CONCLUSION: Using a dataset which properly captured the variation in imaging appearance observed in clinical practice, we were able to conclude that DCNNs reach clinically relevant performance for most lesions. Clinical applicability is currently limited by the size of the target lesion. Further studies should address if small targets are accurately represented in the test data.

Keypoints

Deep learning allows accurate detection and segmentation of brain metastases

Performance of the algorithm depends on the size of the target lesion

Combination of differently trained networks improves overall performance

Introduction

Stereotactic radiosurgery (SRS) is considered standard of care in patients with one or multiple brain metastases (BM) of limited size and number [1]. The high incidence of BM [2] and the necessity to manually contour each lesion for definition of the planning target volumes of radiosurgery results in high workload for the attending physicians. However, contouring of planning CT and MR images generates a large amount of clinically representative imaging and contour data. This data can be used to train deep convolutional neural networks (DCNNs) which have been applied to various tasks in medical imaging including segmentation in the recent years [3]. If trained properly, DCNNs could not only increase clinical efficacy by speeding up detection and contouring of BM but could also increase inter-rater agreement [4].

The first application which produced state-of-the-art results in automated segmentation of BM in MRI was published in 2015 by Losch et al. [5]. Since then, a large variety of network architectures for deep learning including GoogLeNet [6], CropNet [7], DeepMedic [8] and En-DeepMedic [9] have been tested. A common limitation is the high number of false positives and the small sample sizes used for training. Also, the performance of most of the algorithms heavily depended on the volume of the target lesion. Dikici et al. identified this problem and developed an algorithm which was trained and performed well only on small BM (mean volume of 160 mm3) [7], which suggests that a single model is unlikely to solve the segmentation problem for metastases of arbitrary size.

One of the most commonly used network architectures is the so-called U-Net [10]. Recently, Isensee et al. demonstrated how this relatively simple architecture combined with a robust training scheme achieved state of the art performance on different challenges in segmentation of medical images [11]. A slightly modified version of the architecture was used by Kickingereder et al. to not only segment brain lesions, but also to precisely track treatment response by assessing reductions in diameters of the corresponding automated segmentation [12]. The capability of this approach is underlined by the fact that the dataset used in their work not only included glioblastomas but also lower-grade gliomas which typically differ markedly in appearance from their malignant counterparts, which suggests that it may also be useful for segmentation of brain metastases that differ in morphology from both types of glioma.

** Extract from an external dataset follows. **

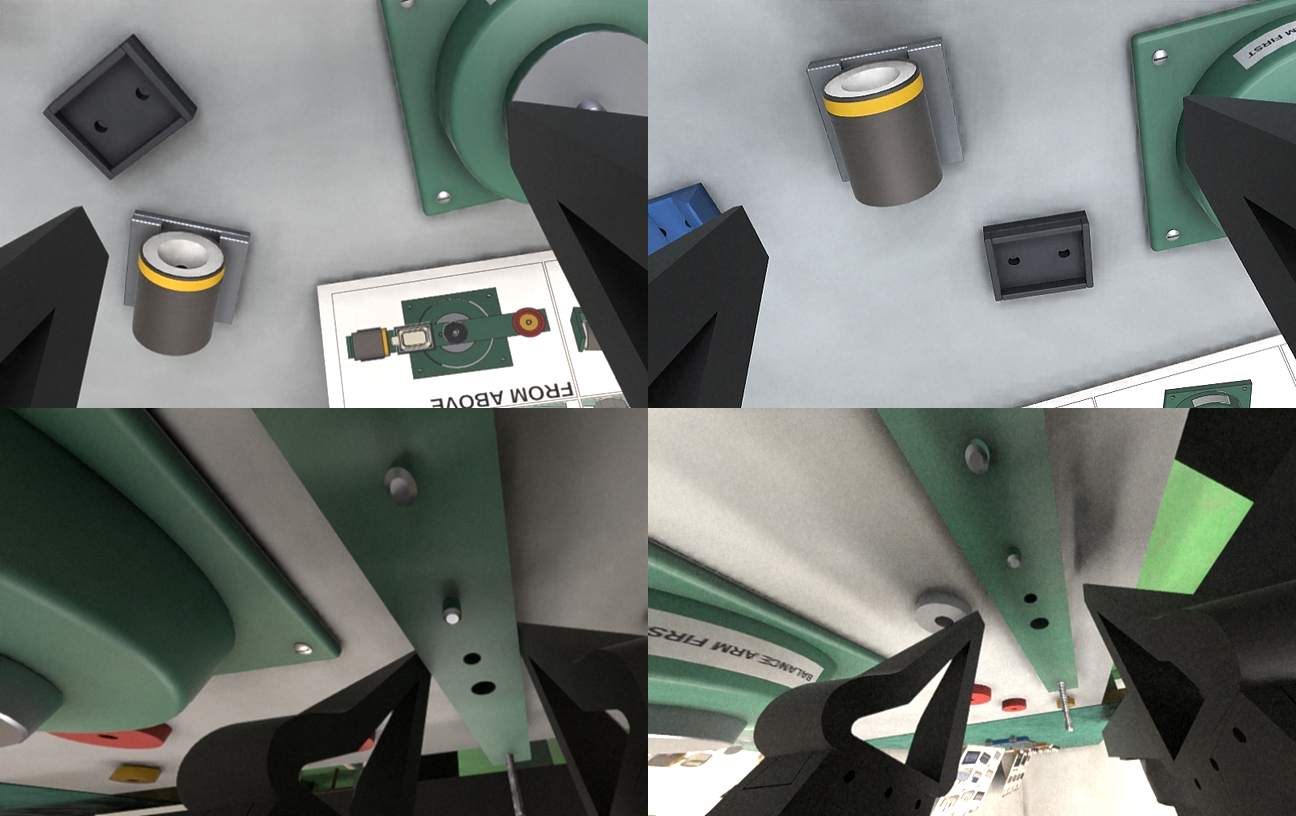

In the present work we applied a state-of-the-art U-Net to a large and clinically representative dataset of BM collected from a group of patients, who had been treated by SRS during a period of 6 years. This allowed us to accurately assess the applicability of such algorithms for automated segmentation in radiation therapy planning.

Methods

Data acquisition

This retrospective single-center study was approved by the institutional review board and informed consent was waived. Brain images from a cohort of patients with cerebral metastases treated by SRS between 2013 and 2019 were used to train a DCNN. All patients underwent SRS by means of the CyberKnife® (Rel. 9.5, Accuray) stereotactic treatment system. For treatment planning MR images including contrast-enhanced T1-weighted (T1c), T2-weighted and T2-weighted, fluid-attenuated (FLAIR) images were registered to the planning CT. Patients were excluded from this study if any of those sequences was not acquired for treatment planning. Target structures (planning target volumes, PTV) were manually delineated on the MR images by board-certified neurosurgeons or radiation oncologists. Usually, the contours were first outlined on the axial T1c images at the rim of the contrast enhancement. In cases with atypical or no enhancement, contouring was performed using the information from the other T1c slice orientations and image types. The original images and contour data were restored from the archive and randomly split into a set for training and testing DCNNs. To some extent, the training data set was only weakly labelled since not all lesions visible on the MR at the time of treatment qualified for SRS and were thus not contoured. To properly evaluate the performance of the algorithm, the test set was revised by a senior radiation oncologist (M.K., 25 yrs. experience) who delineated every present lesion. The MR-images were preprocessed by applying a deep-learning-based tool for brain extraction HD-BET [13] and by resampling the image and contour data to isotropic voxels with a size of 0.89mm3. Finally, z-score intensity normalization was applied to all images.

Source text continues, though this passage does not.